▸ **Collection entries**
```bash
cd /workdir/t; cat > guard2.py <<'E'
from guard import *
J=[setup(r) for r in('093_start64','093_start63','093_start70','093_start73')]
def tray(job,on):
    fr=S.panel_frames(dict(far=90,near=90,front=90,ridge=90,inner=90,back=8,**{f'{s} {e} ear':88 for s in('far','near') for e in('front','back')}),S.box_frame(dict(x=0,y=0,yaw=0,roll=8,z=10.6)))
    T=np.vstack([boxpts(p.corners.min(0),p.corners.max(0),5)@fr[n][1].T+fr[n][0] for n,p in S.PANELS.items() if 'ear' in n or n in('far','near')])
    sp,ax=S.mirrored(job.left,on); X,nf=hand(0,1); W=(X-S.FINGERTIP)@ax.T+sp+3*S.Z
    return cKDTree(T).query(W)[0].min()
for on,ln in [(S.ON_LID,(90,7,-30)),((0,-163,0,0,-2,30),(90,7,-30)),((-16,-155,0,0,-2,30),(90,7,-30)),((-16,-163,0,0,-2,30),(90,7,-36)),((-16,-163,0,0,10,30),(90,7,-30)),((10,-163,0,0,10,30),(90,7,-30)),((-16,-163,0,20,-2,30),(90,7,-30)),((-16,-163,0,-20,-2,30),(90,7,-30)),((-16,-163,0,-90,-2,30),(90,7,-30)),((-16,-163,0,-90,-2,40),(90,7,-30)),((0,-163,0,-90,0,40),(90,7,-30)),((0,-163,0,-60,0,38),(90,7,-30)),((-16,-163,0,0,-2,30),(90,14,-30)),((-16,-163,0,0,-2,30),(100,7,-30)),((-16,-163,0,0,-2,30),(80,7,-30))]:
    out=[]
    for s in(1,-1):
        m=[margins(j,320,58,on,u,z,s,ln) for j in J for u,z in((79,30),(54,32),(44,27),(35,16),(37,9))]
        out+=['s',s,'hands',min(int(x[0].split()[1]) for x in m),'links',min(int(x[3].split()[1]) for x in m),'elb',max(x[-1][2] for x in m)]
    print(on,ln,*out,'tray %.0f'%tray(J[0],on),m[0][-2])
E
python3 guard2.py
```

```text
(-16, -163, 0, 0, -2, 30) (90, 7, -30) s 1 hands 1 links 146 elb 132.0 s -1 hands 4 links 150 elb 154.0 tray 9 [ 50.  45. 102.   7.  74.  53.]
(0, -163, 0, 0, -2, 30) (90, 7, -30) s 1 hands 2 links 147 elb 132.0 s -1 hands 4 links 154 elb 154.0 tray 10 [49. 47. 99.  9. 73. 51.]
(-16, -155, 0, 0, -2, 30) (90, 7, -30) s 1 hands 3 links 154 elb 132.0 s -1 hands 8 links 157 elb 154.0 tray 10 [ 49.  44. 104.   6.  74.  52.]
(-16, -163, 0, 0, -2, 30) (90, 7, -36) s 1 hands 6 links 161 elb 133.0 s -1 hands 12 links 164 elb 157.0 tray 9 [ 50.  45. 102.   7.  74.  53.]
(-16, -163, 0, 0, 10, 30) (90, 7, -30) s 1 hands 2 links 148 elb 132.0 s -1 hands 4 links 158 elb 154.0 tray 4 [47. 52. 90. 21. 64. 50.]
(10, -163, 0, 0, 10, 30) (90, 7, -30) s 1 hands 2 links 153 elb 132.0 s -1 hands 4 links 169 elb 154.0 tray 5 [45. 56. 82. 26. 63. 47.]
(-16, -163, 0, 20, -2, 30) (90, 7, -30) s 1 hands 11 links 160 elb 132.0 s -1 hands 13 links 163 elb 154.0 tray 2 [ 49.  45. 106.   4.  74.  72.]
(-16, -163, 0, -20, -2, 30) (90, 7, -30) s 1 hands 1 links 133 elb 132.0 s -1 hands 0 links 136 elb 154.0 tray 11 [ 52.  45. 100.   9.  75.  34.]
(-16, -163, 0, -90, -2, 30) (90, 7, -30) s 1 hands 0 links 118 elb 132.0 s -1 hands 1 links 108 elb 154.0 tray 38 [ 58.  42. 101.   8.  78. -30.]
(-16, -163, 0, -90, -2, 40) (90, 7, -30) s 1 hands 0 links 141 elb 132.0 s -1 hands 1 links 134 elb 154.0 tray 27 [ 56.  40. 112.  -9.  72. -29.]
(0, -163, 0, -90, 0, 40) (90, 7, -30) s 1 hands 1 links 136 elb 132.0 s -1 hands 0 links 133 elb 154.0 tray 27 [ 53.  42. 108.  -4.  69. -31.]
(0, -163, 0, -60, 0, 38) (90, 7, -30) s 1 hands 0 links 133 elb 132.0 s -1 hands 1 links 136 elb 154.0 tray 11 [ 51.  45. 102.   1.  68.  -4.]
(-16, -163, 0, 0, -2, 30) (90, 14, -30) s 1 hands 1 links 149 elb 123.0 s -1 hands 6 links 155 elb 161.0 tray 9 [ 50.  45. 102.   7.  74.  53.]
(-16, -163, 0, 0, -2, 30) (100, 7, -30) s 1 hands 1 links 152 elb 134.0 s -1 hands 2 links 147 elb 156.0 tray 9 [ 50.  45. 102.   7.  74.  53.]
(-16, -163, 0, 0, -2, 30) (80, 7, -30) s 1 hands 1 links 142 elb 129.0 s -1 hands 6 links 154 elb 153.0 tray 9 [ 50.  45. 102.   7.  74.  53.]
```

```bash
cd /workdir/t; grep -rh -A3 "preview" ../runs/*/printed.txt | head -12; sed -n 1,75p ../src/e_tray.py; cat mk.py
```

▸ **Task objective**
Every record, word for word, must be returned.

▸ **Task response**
```bash
cd /workdir/t; cat > guard2.py <<'E'
from guard import *
J=[setup(r) for r in('093_start64','093_start63','093_start70','093_start73')]
def tray(job,on):
    fr=S.panel_frames(dict(far=90,near=90,front=90,ridge=90,inner=90,back=8,**{f'{s} {e} ear':88 for s in('far','near') for e in('front','back')}),S.box_frame(dict(x=0,y=0,yaw=0,roll=8,z=10.6)))
    T=np.vstack([boxpts(p.corners.min(0),p.corners.max(0),5)@fr[n][1].T+fr[n][0] for n,p in S.PANELS.items() if 'ear' in n or n in('far','near')])
    sp,ax=S.mirrored(job.left,on); X,nf=hand(0,1); W=(X-S.FINGERTIP)@ax.T+sp+3*S.Z
    return cKDTree(T).query(W)[0].min()
for on,ln in [(S.ON_LID,(90,7,-30)),((0,-163,0,0,-2,30),(90,7,-30)),((-16,-155,0,0,-2,30),(90,7,-30)),((-16,-163,0,0,-2,30),(90,7,-36)),((-16,-163,0,0,10,30),(90,7,-30)),((10,-163,0,0,10,30),(90,7,-30)),((-16,-163,0,20,-2,30),(90,7,-30)),((-16,-163,0,-20,-2,30),(90,7,-30)),((-16,-163,0,-90,-2,30),(90,7,-30)),((-16,-163,0,-90,-2,40),(90,7,-30)),((0,-163,0,-90,0,40),(90,7,-30)),((0,-163,0,-60,0,38),(90,7,-30)),((-16,-163,0,0,-2,30),(90,14,-30)),((-16,-163,0,0,-2,30),(100,7,-30)),((-16,-163,0,0,-2,30),(80,7,-30))]:
    out=[]
    for s in(1,-1):
        m=[margins(j,320,58,on,u,z,s,ln) for j in J for u,z in((79,30),(54,32),(44,27),(35,16),(37,9))]
        out+=['s',s,'hands',min(int(x[0].split()[1]) for x in m),'links',min(int(x[3].split()[1]) for x in m),'elb',max(x[-1][2] for x in m)]
    print(on,ln,*out,'tray %.0f'%tray(J[0],on),m[0][-2])
E
python3 guard2.py
```

```text
(-16, -163, 0, 0, -2, 30) (90, 7, -30) s 1 hands 1 links 146 elb 132.0 s -1 hands 4 links 150 elb 154.0 tray 9 [ 50.  45. 102.   7.  74.  53.]
(0, -163, 0, 0, -2, 30) (90, 7, -30) s 1 hands 2 links 147 elb 132.0 s -1 hands 4 links 154 elb 154.0 tray 10 [49. 47. 99.  9. 73. 51.]
(-16, -155, 0, 0, -2, 30) (90, 7, -30) s 1 hands 3 links 154 elb 132.0 s -1 hands 8 links 157 elb 154.0 tray 10 [ 49.  44. 104.   6.  74.  52.]
(-16, -163, 0, 0, -2, 30) (90, 7, -36) s 1 hands 6 links 161 elb 133.0 s -1 hands 12 links 164 elb 157.0 tray 9 [ 50.  45. 102.   7.  74.  53.]
(-16, -163, 0, 0, 10, 30) (90, 7, -30) s 1 hands 2 links 148 elb 132.0 s -1 hands 4 links 158 elb 154.0 tray 4 [47. 52. 90. 21. 64. 50.]
(10, -163, 0, 0, 10, 30) (90, 7, -30) s 1 hands 2 links 153 elb 132.0 s -1 hands 4 links 169 elb 154.0 tray 5 [45. 56. 82. 26. 63. 47.]
(-16, -163, 0, 20, -2, 30) (90, 7, -30) s 1 hands 11 links 160 elb 132.0 s -1 hands 13 links 163 elb 154.0 tray 2 [ 49.  45. 106.   4.  74.  72.]
(-16, -163, 0, -20, -2, 30) (90, 7, -30) s 1 hands 1 links 133 elb 132.0 s -1 hands 0 links 136 elb 154.0 tray 11 [ 52.  45. 100.   9.  75.  34.]
(-16, -163, 0, -90, -2, 30) (90, 7, -30) s 1 hands 0 links 118 elb 132.0 s -1 hands 1 links 108 elb 154.0 tray 38 [ 58.  42. 101.   8.  78. -30.]
(-16, -163, 0, -90, -2, 40) (90, 7, -30) s 1 hands 0 links 141 elb 132.0 s -1 hands 1 links 134 elb 154.0 tray 27 [ 56.  40. 112.  -9.  72. -29.]
(0, -163, 0, -90, 0, 40) (90, 7, -30) s 1 hands 1 links 136 elb 132.0 s -1 hands 0 links 133 elb 154.0 tray 27 [ 53.  42. 108.  -4.  69. -31.]
(0, -163, 0, -60, 0, 38) (90, 7, -30) s 1 hands 0 links 133 elb 132.0 s -1 hands 1 links 136 elb 154.0 tray 11 [ 51.  45. 102.   1.  68.  -4.]
(-16, -163, 0, 0, -2, 30) (90, 14, -30) s 1 hands 1 links 149 elb 123.0 s -1 hands 6 links 155 elb 161.0 tray 9 [ 50.  45. 102.   7.  74.  53.]
(-16, -163, 0, 0, -2, 30) (100, 7, -30) s 1 hands 1 links 152 elb 134.0 s -1 hands 2 links 147 elb 156.0 tray 9 [ 50.  45. 102.   7.  74.  53.]
(-16, -163, 0, 0, -2, 30) (80, 7, -30) s 1 hands 1 links 142 elb 129.0 s -1 hands 6 links 154 elb 153.0 tray 9 [ 50.  45. 102.   7.  74.  53.]
```

```bash
cd /workdir/t; grep -rh -A3 "preview" ../runs/*/printed.txt | head -12; sed -n 1,75p ../src/e_tray.py; cat mk.py
```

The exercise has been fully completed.